「坂の上のラジオ」生放送で毎月お邪魔している、松山市一番町の「坂の上の雲ミュージアム」。そこで毎年行われる秋山真之祭で、あの”壌晴彦さん”が朗読を披露されると聞いて行ってきました!
壌さん、といえば映画「パイレーツ・オブ・カリビアン」のバルボッサ役の吹き替えで有名な渋~いお声が魅力の声優さん。イベントPRの声も渋すぎる~。ということで始まる前から期待が高まります。
イベントでは、学芸員さんが秋山真之の足跡について30分ほどの講演をされた後、いよいよ壌さん登場。と、ここで会場の扉が閉じられます。それまでは、オープンなスペースで、司会者も学芸員さんもマイクを使って話していたのですが、なんと!壌さんは、手ぶらで登場。そう、マイク無しの生声での朗読だったのです。しかも1時間にわたる、たった一人での朗読・・・
恥ずかしながらラジオの朗読番組で先日40分ほどの収録をしたところ、途中で飲み物でのどを湿らせたり一旦止めたりしながらにも関わらずヘトヘトになってしまった私にとって、水分もまったく取らずに専門用語の多い小説「坂の上の雲」を一時間読み続けるなんて信じられないほどタフな職人技!しかも、あの魅力的な低音の響きは全く変わらないのです。これぞ一流の仕事!力強い司馬先生の文章が、壌さんの声にのることによって更なる見えざる力が加えられたように感じました。素晴らしい・・・
朗読に続いて「日本語の美しさ」をテーマにお話しされた壌さん。愛を語るのに適した言葉はフランス語、祈りに適した言葉はイタリア語、詩に適した言葉はドイツ語、では日本語は何に適していると思いますか?との問いに「説教???」などと意味不明なことを考えていた私。果たして、その答えは?「敬うのに適した言葉」(という説がある、という御紹介でした。)ここで「う~ん」と唸ってしまいました。赤穂浪士や平家物語のように、日本人は敗れた者を称える文化がある。報われなかった人にも敬意を抱く心があるというのです。日本語は「他者を敬う言葉」。このことが胸にあれば、昨今話題になっている差別や侮辱なども減らせるのではと感じたのです。

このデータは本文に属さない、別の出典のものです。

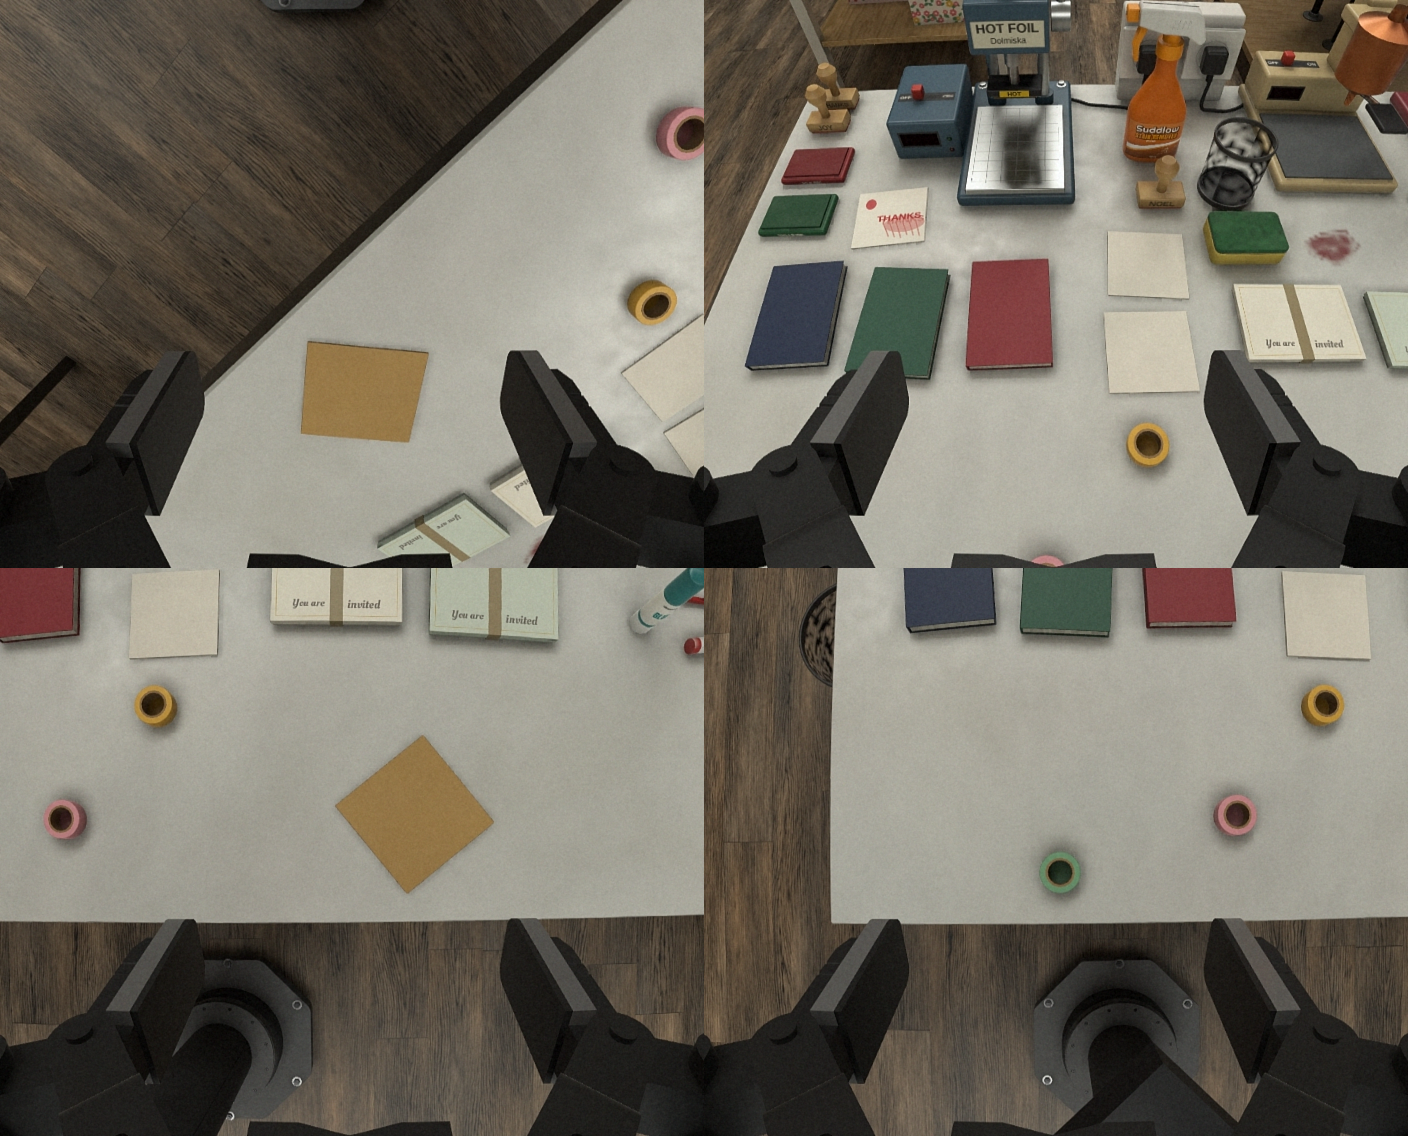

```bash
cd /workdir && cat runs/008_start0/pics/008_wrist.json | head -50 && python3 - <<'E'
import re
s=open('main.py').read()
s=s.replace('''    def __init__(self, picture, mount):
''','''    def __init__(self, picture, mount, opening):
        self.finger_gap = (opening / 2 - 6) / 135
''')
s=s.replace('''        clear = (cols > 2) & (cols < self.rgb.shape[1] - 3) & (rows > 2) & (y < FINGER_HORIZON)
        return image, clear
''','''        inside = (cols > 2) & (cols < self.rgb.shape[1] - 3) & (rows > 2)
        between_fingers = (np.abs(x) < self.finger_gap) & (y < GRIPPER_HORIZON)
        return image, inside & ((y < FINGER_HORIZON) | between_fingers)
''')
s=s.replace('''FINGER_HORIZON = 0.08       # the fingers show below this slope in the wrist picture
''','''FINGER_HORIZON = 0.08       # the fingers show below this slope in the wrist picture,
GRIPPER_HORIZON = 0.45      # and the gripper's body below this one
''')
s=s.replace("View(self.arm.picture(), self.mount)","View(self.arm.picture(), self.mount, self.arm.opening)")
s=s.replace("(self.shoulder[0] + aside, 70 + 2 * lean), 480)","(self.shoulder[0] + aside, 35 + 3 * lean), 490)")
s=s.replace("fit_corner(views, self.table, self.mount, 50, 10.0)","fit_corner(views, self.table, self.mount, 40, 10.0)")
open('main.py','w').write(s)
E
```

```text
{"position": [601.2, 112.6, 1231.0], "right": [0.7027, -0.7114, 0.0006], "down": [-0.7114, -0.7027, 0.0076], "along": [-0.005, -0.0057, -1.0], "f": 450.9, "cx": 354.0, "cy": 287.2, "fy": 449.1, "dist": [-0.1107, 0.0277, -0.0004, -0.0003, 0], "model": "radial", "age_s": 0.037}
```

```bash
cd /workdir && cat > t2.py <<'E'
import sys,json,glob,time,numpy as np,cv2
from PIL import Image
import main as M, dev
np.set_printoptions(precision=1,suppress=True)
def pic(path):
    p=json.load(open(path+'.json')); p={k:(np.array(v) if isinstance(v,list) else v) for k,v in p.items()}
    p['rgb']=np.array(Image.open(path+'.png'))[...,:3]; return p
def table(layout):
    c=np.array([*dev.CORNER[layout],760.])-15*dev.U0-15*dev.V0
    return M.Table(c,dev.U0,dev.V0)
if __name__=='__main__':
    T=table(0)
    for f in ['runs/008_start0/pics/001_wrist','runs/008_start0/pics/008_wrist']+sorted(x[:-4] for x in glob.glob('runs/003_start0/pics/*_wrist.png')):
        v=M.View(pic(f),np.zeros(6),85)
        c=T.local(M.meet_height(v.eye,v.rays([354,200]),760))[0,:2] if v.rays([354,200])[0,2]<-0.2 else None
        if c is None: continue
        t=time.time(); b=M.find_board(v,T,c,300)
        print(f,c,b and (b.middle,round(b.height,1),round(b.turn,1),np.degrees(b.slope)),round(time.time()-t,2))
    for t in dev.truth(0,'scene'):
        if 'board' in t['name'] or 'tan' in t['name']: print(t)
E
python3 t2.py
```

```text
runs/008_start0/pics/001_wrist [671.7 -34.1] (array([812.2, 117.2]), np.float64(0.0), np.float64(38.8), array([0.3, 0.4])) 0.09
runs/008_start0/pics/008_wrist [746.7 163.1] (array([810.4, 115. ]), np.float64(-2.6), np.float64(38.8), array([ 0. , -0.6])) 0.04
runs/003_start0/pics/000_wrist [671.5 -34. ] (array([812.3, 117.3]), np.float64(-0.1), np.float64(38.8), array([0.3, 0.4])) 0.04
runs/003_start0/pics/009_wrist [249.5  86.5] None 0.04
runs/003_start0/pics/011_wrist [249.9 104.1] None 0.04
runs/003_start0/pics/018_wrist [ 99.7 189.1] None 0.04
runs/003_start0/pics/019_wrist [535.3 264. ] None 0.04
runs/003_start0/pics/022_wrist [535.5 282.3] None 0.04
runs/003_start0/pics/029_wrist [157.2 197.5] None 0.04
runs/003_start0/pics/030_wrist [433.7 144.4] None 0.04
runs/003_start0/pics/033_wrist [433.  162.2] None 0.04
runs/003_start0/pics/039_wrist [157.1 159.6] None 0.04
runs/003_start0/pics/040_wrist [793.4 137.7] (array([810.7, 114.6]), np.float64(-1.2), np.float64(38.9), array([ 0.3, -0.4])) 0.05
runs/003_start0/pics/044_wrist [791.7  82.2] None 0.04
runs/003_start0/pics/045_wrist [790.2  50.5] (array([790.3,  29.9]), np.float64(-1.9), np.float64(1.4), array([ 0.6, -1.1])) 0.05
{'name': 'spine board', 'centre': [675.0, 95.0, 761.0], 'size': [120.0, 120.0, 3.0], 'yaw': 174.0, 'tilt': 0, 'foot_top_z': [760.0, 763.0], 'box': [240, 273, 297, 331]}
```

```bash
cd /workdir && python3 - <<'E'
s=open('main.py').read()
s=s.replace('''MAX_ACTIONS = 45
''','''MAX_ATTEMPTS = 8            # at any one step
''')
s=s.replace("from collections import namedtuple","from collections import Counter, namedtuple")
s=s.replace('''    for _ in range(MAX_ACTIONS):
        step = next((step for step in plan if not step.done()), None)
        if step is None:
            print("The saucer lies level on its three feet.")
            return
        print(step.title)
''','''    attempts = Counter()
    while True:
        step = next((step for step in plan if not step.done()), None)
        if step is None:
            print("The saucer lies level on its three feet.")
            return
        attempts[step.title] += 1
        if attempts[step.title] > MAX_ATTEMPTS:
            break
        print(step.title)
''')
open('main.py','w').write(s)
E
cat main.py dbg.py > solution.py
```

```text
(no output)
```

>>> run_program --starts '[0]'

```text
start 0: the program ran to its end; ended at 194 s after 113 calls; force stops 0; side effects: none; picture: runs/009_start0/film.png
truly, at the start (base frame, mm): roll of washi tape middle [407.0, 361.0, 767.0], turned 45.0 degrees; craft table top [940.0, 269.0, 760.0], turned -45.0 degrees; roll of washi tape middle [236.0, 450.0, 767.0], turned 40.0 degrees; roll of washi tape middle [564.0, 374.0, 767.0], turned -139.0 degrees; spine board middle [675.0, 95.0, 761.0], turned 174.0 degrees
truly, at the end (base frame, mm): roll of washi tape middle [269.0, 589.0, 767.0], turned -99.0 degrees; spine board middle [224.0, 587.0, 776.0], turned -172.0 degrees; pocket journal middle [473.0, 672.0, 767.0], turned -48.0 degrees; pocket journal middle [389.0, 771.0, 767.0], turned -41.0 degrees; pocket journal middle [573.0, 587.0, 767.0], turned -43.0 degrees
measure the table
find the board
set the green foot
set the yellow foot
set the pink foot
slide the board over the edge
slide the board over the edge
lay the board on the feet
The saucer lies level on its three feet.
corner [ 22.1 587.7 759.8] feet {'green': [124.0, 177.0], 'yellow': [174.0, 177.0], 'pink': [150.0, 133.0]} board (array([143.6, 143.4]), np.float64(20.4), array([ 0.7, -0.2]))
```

さらに、言葉を声に載せることで力が加わるとともに、いい文章は読む者に力を与えてくれる、という一説。まさに、壌さんの朗読で感じたことであり、私が日々の朗読やナレーションで感じることです!素敵な文章を声に出して読んでいると、自然とリズムにのって自分が意図しない表現がむくむくと湧き上がってくることがあります。何かが乗り移ったかのように!?もちろんしょっちゅうあることではないのですが、そういう感覚を「ゾーンに入った」というのか。その後は、不思議な幸福感に包まれるのです。
コロナ禍が続く中、名文と言われる文章を声に出して読んでみませんか。不思議な力を感じさせてくれるかもしれませんよ!